Tuesday, March 14, 2017

Teen Titans

You may think Teen Titans is a new superhero group but they are not. They have been around since 1964. Their base is the Titans Tower and it has evolved from black to a teal color. Teen Titans include Raven, Beast Boy, Cyborg, Starfire, Robin, Kid Flash, Aqualad, and Blue Beetle. There is a movie called Justice League vs Teen Titans. DC Comics relaunched Teen Titans with issue #1 (cover dated November 2011) as part of DC's New 52 event, written by Scott Lobdell with former Justice League artist Brett Booth providing interiors. The relaunch was controversial, due to the fact that it was originally designed as a direct continuation of the previous Teen Titans series before Dan DiDio declared that all previous incarnations of the Titans never existed; this in spite of the fact that early issues of the 2011 series (as well as "Red Hood and the Outlaws" and "Batwoman") made explicit mention of the previous Teen Titans teams.
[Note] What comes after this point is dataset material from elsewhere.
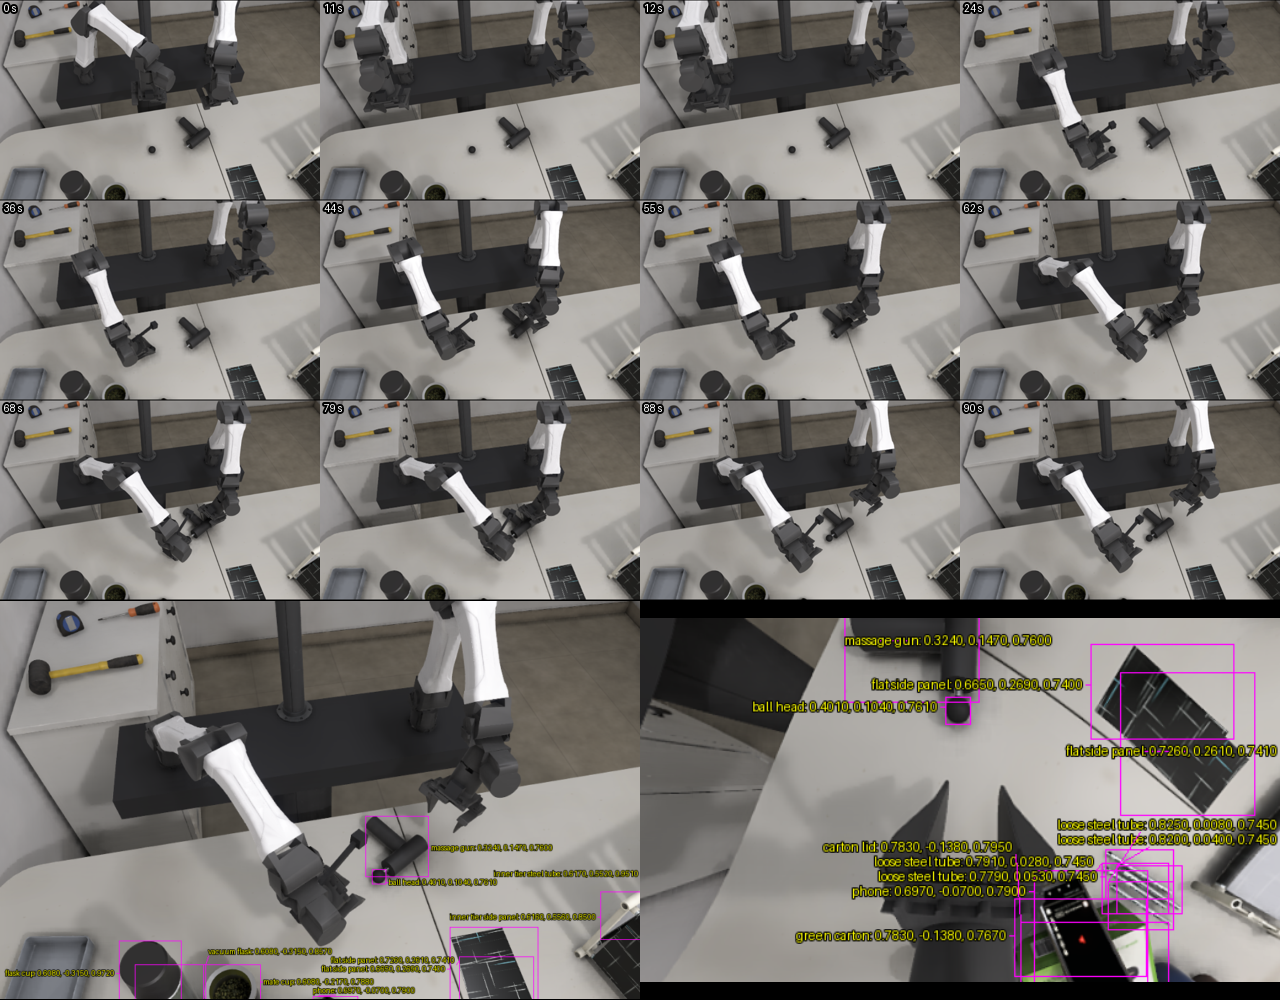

The new team is formed by Tim Drake, now rebranded as "Red Robin" in order to protect teenage heroes from a villain known as Harvest and his organization "N.O.W.H.E.R.E". A running theme for the 2011-2014 series, was Harvest kidnapping young heroes for experimentation and enslavement, as part of the villainous scheme for world domination.
The 2011-2014 series featured several crossovers, "The Culling", which had the team meet the Legion of the Super-Heroes, as well as "The Death of the Family", which focused upon a meeting of Batgirl, Red Hood and the Outlaws, and the Titans, as the Joker kidnapped Red Hood and Red Robin. The 2012 "Zero Month" issue provided the New 52 origin of Tim Drake, recasting him as a young computer hacker who was adopted by Batman to protect him from retaliation from the Penguin.
The 2011-2014 series and Scott Lodbell's writing drew negative reviews, though the Lodbell created character Bunker was positively received by fans. Criticism included the meandering Harvest/N.O.W.H.E.R.E storyline, an arc that revealed Kid Flash (Bart Allen) as a futuristic Fundamentalist Christian terrorist hiding in the 20th Century, as well as the elimination of the franchise's lore. The character of Raven and Trigon was originally embargoed by Lobdell, but the characters were brought back due to fan demand. The 2011 series also spawned a short-lived spin-off, "The Ravagers", which ran for ten issues and featured Beast Boy, Terra and Caitlyn Fairchild of Gen 13 in major roles.
The series was relaunched in July with a new issue #1 with Will Pfeifer as writer. The series continued with the characteristics of the main characters, but ignored the events of the Ravagers spin-off, presenting Beast Boy both green and in line with his animated series characteristics. The series also added an African American version of the super-heroine Power Girl to the roster.
Due to the backlash against the removal of the previous incarnations of the Titans (and the ripple effect it had upon characters such as Nightwing and Donna Troy), DC launched a new mini-series called "Titans Hunt" which restored the original 1960s version of the Titans to canon. The series states that all memory of the original Titans was erased by Lilith, to protect the team from Mr Twister. It also alludes to further reality alterations to the DC Universe; these are then picked up on in the DC Rebirth initiative, beginning a week after Titans Hunt, which restores Wally West to canon along with various aspects of the pre-Flashpoint continuity.